The Feast of the Goat

Author(s): Mario Vargas Llosa

Location(s): Dominican Republic

Genre(s): Thriller

Era(s): 1960s onwards

Location

Content

Mario Vargas Llosa, a former candidate for the presidency of Peru, is better placed than most novelists to write about the machinations of Latin American politics. In The Feast of the Goat he offers a vivid recreation of the Dominican Republic during the final days of General Rafael Trujillo’s insidious and evil regime. Told from several viewpoints, the book has three distinctive, alternating strands.

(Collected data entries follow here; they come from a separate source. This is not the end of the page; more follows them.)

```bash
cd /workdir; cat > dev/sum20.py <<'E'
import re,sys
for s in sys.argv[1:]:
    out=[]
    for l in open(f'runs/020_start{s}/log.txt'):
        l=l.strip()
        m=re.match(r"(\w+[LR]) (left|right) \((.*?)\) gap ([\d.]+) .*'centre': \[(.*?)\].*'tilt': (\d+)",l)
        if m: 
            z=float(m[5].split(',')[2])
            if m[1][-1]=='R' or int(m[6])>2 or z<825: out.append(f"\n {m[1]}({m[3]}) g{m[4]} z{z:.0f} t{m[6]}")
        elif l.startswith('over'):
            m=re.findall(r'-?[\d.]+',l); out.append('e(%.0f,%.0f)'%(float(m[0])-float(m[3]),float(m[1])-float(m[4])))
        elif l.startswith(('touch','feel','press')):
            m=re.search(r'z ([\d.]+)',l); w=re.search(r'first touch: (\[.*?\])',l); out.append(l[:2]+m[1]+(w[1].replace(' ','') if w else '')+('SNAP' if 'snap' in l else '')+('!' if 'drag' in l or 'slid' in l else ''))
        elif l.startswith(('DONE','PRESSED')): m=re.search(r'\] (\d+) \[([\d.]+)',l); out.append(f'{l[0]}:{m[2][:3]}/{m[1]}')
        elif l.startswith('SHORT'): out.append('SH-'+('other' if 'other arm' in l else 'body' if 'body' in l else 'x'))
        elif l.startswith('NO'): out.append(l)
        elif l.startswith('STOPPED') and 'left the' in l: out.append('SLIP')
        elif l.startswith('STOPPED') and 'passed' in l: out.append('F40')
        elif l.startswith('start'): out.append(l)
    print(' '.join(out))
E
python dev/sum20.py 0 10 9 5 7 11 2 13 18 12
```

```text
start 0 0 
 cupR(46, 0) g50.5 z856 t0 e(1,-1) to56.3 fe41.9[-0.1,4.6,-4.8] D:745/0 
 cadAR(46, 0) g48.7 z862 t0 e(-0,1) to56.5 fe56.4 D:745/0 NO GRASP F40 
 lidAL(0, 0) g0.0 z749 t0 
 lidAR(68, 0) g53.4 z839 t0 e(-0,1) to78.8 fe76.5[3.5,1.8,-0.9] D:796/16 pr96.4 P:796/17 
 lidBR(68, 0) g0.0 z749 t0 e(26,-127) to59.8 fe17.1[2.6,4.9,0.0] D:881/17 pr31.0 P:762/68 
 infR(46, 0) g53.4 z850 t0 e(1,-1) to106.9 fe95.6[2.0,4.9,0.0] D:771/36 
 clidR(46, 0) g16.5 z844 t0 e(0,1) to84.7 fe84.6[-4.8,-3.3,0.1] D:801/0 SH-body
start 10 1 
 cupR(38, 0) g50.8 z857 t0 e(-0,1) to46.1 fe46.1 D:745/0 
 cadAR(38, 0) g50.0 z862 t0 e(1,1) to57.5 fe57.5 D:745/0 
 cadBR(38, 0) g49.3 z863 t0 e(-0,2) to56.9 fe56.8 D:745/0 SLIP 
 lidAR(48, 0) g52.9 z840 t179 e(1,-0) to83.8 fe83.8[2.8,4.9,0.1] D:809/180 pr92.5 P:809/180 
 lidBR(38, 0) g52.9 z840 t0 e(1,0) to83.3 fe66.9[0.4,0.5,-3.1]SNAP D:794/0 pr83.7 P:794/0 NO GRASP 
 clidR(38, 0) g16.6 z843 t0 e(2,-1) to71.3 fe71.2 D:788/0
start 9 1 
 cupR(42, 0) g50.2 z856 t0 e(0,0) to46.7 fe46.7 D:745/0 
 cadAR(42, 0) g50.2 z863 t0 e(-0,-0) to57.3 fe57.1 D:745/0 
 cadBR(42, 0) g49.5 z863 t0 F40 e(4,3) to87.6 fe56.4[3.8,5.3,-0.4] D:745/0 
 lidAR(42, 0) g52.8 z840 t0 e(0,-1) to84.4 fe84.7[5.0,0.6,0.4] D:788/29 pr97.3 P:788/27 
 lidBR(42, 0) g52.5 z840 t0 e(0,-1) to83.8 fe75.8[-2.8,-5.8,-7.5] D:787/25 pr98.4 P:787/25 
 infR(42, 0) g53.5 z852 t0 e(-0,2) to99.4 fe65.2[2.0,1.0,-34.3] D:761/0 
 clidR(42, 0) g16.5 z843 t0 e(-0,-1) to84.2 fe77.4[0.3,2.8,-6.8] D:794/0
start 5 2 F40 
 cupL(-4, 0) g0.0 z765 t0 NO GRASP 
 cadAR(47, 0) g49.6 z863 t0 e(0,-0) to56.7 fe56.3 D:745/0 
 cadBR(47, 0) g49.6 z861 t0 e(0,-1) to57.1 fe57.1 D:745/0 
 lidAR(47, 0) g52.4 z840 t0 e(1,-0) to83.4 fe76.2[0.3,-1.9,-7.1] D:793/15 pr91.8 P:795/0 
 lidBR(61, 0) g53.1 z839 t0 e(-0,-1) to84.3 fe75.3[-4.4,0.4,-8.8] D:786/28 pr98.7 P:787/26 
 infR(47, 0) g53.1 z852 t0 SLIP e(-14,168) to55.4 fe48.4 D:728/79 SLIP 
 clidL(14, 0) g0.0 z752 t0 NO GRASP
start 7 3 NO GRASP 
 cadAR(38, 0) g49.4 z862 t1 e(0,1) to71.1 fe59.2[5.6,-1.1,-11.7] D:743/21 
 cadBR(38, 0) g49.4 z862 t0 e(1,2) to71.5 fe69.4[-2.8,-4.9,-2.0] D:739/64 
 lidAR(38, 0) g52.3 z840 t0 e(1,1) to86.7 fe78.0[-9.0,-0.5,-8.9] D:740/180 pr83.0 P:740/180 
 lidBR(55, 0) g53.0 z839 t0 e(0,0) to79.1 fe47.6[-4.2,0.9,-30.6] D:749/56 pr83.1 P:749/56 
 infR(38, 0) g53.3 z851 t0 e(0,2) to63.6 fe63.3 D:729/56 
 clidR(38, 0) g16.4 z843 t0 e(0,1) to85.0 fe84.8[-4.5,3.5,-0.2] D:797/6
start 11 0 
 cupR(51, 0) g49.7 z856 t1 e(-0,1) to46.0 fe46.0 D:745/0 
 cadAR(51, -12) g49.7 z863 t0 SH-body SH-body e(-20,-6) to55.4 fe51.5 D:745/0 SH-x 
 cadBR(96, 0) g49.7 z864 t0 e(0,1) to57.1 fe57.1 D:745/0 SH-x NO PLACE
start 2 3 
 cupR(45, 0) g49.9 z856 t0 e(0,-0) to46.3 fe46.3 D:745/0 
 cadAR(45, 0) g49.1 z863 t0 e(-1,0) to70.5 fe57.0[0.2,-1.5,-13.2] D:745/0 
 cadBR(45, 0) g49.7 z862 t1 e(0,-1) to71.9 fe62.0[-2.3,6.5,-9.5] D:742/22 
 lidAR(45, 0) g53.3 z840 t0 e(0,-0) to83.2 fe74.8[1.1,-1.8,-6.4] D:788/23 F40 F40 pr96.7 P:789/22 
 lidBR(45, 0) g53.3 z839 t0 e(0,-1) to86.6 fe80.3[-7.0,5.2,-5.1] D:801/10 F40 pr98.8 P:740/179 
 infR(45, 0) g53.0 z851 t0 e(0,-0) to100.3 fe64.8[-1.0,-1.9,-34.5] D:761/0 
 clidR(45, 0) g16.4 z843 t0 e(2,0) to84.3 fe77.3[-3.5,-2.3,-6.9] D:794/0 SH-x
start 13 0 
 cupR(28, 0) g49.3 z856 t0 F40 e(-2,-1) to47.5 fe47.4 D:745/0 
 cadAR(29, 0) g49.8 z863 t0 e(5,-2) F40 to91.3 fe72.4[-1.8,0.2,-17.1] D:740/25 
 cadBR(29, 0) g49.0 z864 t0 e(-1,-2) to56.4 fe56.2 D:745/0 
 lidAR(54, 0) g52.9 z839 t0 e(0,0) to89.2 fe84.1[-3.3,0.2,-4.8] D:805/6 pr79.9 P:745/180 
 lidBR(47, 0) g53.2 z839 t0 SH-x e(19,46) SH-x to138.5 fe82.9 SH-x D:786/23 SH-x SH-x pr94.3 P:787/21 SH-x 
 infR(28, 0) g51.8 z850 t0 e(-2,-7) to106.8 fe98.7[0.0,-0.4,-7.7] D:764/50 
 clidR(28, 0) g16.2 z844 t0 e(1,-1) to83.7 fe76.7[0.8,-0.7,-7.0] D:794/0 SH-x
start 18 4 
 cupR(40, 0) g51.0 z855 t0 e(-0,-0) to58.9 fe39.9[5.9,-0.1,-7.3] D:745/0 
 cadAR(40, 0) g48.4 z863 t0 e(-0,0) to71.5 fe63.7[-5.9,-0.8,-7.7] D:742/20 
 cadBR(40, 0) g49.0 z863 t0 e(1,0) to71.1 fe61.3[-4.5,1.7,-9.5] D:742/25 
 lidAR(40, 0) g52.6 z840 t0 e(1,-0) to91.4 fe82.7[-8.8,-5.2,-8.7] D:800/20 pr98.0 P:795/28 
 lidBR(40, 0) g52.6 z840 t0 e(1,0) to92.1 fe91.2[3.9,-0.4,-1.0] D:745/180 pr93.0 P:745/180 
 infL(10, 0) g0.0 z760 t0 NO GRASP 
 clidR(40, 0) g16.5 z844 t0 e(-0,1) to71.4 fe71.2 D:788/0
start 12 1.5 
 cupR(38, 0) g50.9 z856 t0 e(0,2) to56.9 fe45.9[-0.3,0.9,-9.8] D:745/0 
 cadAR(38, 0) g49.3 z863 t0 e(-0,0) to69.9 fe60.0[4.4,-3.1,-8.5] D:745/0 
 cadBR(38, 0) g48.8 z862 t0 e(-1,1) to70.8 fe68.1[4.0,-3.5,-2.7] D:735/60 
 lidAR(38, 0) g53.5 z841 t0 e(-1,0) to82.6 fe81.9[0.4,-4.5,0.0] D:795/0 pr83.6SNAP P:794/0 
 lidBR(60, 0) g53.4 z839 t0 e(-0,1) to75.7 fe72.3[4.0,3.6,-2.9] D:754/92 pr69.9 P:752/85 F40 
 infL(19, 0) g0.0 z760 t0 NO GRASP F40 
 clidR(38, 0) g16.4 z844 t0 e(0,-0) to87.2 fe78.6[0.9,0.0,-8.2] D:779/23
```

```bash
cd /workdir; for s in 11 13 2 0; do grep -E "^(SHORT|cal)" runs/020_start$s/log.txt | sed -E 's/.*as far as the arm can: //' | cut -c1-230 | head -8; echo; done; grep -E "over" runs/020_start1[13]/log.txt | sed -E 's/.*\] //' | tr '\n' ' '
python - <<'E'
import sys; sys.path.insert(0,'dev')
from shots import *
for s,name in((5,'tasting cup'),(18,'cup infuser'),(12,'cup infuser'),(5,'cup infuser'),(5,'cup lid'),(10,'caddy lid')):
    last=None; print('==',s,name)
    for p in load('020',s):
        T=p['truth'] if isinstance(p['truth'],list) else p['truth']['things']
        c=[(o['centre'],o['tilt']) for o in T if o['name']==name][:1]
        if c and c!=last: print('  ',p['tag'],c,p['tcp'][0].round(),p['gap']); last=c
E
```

There is Urania Cabral, the daughter of Trujillo’s disgraced secretary of state, who has returned to Santo Domingo after more than 30 years. Now a successful New York lawyer, Urania has never forgiven her ageing and paralysed father, Agustín, for literally sacrificing her to the carnal despot in the hope of regaining his political post. Flipping back to May of 1961, there is a group of assassins, all equally scarred by Trujillo, waiting to gun the Generalissimo down. Finally there is an astonishing portrait of Trujillo–the Goat–and his grotesque coterie. Llosa depicts Trujillo as a villain of Shakespearean proportions. He is a preening, macho dandy who equates his own virility with the nation’s health. An admirer of Hitler “not for his ideas but for the way he wore a uniform” (fittingly he equips his secret police force with a fleet of black Volkswagen Beetles), Trujillo even has his own Himler in Colonel Abbes Garcia: a vicious torturer with a predilection for the occult. Although once “the spoiled darling of the Yankees” this arch manipulator whose corruption permeates every aspect of Dominican life, is now viewed as a serious liability by Kennedy’s government and several members of his own ruling elite.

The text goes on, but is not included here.